Юлия Ивановна почему-то расстроилась после разговора с Татьяной. «Она черствая», — подумала она. И поделилась с Симой, когда та пришла с работы.

— Она ищет кровную месть, и зря, — сказала та. — Вот уж кому это не свойственно — русским. Мы ни добра не помним, ни зла. И это не так уж плохо, если разобраться.

— Не помнить добра? — возмутилась Юлия Ивановна. — Ты заговариваешься, девушка.

— Истина, тетя Юля, как правило, бывает такой не подходящей к конкретной ситуации или человеку. О каком добре ты говоришь? У нас его так мало. Просто крохи. Казалось бы, надо особенно помнить его, если мало, но раньше этого возникает вопрос: а почему так? Почему у нас на всех добра никогда не хватает? Как ты сама думаешь, почему?

— Сколько люди его сотворили, столько и есть.

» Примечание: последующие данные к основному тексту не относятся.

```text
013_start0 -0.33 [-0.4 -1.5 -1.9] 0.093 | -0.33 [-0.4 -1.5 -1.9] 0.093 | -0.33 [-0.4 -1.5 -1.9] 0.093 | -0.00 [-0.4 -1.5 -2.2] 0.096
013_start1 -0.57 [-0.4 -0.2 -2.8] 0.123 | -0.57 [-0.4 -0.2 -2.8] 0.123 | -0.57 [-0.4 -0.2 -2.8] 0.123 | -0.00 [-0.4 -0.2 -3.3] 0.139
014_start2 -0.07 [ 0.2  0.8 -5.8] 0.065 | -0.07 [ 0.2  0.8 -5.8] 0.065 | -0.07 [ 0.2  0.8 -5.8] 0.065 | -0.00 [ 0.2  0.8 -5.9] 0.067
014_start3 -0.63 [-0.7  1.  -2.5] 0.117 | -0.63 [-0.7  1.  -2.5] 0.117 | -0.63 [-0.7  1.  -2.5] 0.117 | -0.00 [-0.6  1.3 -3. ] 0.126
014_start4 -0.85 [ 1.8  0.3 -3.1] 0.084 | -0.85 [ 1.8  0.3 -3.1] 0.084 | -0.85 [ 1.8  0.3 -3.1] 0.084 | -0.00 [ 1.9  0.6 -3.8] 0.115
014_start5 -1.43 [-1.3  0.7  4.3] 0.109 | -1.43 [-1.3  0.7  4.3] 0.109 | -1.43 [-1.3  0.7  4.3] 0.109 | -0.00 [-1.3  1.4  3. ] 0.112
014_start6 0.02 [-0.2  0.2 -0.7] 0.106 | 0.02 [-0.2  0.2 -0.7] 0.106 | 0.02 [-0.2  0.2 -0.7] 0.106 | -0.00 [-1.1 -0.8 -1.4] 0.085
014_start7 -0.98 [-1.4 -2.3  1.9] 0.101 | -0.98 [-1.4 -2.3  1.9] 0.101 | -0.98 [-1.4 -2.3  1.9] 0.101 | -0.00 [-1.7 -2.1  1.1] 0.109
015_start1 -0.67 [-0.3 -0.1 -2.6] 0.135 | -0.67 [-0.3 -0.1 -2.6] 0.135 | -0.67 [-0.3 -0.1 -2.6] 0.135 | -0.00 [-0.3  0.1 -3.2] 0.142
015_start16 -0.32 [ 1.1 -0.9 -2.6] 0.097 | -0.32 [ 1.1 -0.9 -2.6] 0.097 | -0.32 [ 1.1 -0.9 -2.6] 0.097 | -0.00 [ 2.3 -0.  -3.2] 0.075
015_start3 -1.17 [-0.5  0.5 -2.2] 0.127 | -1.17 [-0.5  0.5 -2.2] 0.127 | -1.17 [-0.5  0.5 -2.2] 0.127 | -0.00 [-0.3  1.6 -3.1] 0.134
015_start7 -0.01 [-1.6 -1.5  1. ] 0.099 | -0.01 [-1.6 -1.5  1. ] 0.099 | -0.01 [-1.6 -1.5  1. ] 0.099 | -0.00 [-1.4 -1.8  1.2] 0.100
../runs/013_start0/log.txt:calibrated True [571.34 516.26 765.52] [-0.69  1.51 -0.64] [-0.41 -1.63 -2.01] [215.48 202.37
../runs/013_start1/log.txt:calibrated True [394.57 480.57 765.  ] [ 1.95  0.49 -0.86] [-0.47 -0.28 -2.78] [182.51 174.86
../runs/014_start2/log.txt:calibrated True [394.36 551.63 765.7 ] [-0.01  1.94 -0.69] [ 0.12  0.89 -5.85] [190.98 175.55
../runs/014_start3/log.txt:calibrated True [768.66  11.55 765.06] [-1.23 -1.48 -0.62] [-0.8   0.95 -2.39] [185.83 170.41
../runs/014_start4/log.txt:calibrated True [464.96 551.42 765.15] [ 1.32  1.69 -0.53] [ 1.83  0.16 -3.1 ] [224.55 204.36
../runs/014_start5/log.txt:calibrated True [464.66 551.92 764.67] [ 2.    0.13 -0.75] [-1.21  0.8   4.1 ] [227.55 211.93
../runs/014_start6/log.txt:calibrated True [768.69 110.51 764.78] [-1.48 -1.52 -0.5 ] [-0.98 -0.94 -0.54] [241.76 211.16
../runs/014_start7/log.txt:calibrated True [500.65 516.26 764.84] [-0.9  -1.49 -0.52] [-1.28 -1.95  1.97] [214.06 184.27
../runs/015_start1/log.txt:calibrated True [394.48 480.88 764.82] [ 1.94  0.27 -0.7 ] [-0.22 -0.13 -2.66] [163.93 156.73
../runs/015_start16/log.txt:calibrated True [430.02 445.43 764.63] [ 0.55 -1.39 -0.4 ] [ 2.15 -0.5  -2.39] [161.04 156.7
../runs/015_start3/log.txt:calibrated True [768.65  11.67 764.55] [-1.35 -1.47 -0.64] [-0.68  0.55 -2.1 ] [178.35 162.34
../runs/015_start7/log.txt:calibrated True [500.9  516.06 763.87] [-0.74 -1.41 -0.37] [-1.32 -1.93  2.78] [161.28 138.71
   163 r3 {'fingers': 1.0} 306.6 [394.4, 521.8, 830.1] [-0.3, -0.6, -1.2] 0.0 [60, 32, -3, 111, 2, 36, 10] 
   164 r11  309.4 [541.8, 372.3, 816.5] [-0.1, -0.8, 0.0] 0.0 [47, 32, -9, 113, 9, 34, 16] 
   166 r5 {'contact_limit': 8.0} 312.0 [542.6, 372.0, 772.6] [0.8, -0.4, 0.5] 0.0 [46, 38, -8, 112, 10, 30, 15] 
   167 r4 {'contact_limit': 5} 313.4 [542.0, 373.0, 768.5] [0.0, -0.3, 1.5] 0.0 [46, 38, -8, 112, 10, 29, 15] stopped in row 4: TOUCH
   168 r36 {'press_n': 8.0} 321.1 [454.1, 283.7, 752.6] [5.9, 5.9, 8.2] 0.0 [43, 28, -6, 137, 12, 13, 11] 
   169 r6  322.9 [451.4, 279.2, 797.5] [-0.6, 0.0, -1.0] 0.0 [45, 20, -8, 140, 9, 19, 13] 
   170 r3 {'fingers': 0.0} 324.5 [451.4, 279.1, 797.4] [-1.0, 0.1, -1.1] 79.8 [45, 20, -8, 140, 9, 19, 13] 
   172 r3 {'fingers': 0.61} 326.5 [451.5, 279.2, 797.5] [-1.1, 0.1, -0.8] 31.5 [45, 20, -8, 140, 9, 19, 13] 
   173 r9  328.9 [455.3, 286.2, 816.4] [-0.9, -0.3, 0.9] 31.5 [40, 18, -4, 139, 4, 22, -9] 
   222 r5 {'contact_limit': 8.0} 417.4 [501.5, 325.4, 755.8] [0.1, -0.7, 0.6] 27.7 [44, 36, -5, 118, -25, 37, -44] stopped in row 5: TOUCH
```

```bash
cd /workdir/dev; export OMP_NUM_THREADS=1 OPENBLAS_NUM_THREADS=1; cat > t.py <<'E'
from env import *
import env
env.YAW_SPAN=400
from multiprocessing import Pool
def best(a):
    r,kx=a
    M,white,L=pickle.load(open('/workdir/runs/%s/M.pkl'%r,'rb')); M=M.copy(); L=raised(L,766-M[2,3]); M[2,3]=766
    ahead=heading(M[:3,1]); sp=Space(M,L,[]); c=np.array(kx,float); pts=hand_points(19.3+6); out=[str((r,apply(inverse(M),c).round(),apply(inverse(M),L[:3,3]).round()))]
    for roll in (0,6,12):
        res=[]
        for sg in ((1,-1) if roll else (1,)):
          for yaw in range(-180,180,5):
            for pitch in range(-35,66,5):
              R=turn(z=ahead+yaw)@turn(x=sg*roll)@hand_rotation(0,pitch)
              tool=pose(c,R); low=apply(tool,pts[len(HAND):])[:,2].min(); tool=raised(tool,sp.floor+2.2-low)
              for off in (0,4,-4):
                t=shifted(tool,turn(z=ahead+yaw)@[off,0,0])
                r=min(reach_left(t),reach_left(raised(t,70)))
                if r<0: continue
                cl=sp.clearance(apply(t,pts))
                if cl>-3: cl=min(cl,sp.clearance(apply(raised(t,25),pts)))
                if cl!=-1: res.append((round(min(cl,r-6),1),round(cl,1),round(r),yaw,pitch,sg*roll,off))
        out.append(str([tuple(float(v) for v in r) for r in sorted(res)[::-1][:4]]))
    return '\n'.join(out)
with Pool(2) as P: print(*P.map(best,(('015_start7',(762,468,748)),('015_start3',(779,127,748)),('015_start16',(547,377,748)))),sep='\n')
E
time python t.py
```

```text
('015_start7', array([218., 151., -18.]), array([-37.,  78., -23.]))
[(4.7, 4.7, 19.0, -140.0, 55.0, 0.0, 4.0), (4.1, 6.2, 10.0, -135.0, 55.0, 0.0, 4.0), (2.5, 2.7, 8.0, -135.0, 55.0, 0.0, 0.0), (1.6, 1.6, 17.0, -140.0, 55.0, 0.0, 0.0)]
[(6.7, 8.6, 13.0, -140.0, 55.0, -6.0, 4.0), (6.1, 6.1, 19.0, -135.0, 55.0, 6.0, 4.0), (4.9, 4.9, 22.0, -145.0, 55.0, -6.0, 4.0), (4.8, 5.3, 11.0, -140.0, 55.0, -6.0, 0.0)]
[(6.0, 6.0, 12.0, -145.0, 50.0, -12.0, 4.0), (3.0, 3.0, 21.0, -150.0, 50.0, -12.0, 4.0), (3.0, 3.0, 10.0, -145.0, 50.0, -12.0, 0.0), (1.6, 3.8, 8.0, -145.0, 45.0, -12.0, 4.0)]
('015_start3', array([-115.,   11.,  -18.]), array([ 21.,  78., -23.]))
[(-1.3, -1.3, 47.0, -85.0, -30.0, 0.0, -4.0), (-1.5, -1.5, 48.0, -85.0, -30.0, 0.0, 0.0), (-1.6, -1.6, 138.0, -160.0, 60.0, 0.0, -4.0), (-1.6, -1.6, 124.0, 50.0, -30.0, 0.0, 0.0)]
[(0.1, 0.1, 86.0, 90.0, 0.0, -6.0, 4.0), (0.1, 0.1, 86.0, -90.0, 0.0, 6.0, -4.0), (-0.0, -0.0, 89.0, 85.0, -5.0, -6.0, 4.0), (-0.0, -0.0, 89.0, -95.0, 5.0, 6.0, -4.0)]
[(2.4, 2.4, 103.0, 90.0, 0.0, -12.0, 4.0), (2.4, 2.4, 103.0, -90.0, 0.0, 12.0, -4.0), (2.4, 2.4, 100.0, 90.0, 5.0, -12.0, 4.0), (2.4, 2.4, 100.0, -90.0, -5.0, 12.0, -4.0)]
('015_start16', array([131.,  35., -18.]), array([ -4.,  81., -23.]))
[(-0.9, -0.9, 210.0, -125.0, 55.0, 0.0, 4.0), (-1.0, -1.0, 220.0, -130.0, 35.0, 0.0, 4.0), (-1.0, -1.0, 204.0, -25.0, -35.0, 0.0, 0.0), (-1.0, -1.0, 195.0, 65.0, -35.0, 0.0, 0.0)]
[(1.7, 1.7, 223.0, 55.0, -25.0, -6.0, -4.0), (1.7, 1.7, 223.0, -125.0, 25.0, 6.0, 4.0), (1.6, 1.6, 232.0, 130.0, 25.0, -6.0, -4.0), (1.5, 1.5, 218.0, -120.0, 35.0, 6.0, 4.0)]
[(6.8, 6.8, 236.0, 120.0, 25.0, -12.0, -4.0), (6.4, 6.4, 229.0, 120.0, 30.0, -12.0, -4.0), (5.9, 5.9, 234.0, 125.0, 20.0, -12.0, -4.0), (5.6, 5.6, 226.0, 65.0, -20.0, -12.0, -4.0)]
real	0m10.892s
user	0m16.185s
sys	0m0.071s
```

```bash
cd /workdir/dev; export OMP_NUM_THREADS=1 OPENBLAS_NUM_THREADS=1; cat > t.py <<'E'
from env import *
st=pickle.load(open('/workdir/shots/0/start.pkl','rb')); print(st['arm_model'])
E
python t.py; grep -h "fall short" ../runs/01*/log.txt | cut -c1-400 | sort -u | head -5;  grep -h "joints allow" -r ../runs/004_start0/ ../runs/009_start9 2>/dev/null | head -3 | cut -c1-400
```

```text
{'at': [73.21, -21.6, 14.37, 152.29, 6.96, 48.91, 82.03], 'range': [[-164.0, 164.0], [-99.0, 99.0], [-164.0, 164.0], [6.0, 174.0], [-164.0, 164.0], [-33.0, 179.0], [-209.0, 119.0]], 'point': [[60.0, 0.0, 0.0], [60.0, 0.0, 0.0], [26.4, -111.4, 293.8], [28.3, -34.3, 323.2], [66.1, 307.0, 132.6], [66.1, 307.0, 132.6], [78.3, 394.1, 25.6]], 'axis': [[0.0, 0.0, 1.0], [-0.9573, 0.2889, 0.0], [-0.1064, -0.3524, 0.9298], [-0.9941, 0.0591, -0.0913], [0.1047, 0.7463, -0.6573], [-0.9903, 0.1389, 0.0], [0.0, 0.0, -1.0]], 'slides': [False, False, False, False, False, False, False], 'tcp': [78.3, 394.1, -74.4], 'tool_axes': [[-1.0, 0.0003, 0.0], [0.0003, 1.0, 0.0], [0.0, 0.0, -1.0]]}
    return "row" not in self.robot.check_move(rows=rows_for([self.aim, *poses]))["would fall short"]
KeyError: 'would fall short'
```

— Ну, вот и твой ответ! И он правильный. Это писатели придумали, что мы, русские, добрые, отзывчивые без меры, что, мол, это горем проверено сто раз. А если горе у нас из года в год и нет ему конца? И жизнь в горе уже не показатель нашей нравственности, а пожиратель ее. Добро становится чудом, которое надо являть и дивиться ему. Оно уже не для людей, оно лишь для сказки. Черноту горя не утешить и не освятить. Мне жаль Татьяну, если она вступила в луганскую сагу. В ней можно пропасть.

— Я тебя не понимаю, — сказала Юлия Ивановна, — а главное, не хочу понимать. Горе закаляет человека, а не превращает его в подонка. Почитай жития святых, не хочешь их — бери доступные для тебя примеры. Глухие балерины. Слепые ученые. Инвалиды-спортсмены. Доктор Гааз. Мень. Серафим Саровский.

— Ну что ж… Это тоже наш путь… Выколоть глаза, проткнуть барабанную перепонку, сломать ноги. Убить кого-нибудь. И потом, наконец, жить по совести.

— Хватит! — закричала Юлия Ивановна. — Как тебе не стыдно! Все перевернуть с ног на голову.

— Даже не спорю. Стыдно. Я ведь и про себя. Но русский проект счастья мне не виден ни в прошлом, ни в будущем. Умирает русский — талантливый дурак. И, может, это хорошо для всех остальных? Мы столько наваляли зла в поисках особого добра. Или, как стыдливо говорят, особого пути.

Лицом к стенке

Они тогда с Олечкой уснули у крохотной могилки, съев с нее свеженькие плюшки и еще теплые яички. Проснулись от плача. Женщина держала на руках Олечку и кричала, что Бог есть и он вернул ей доченьку. Так они попали к тете Вале, только что схоронившей свое единственное дитя. Женщина признала в Оле дочь, а измученная девочка не сопротивлялась. И разве мог быть лучший вариант в их долгом бегстве?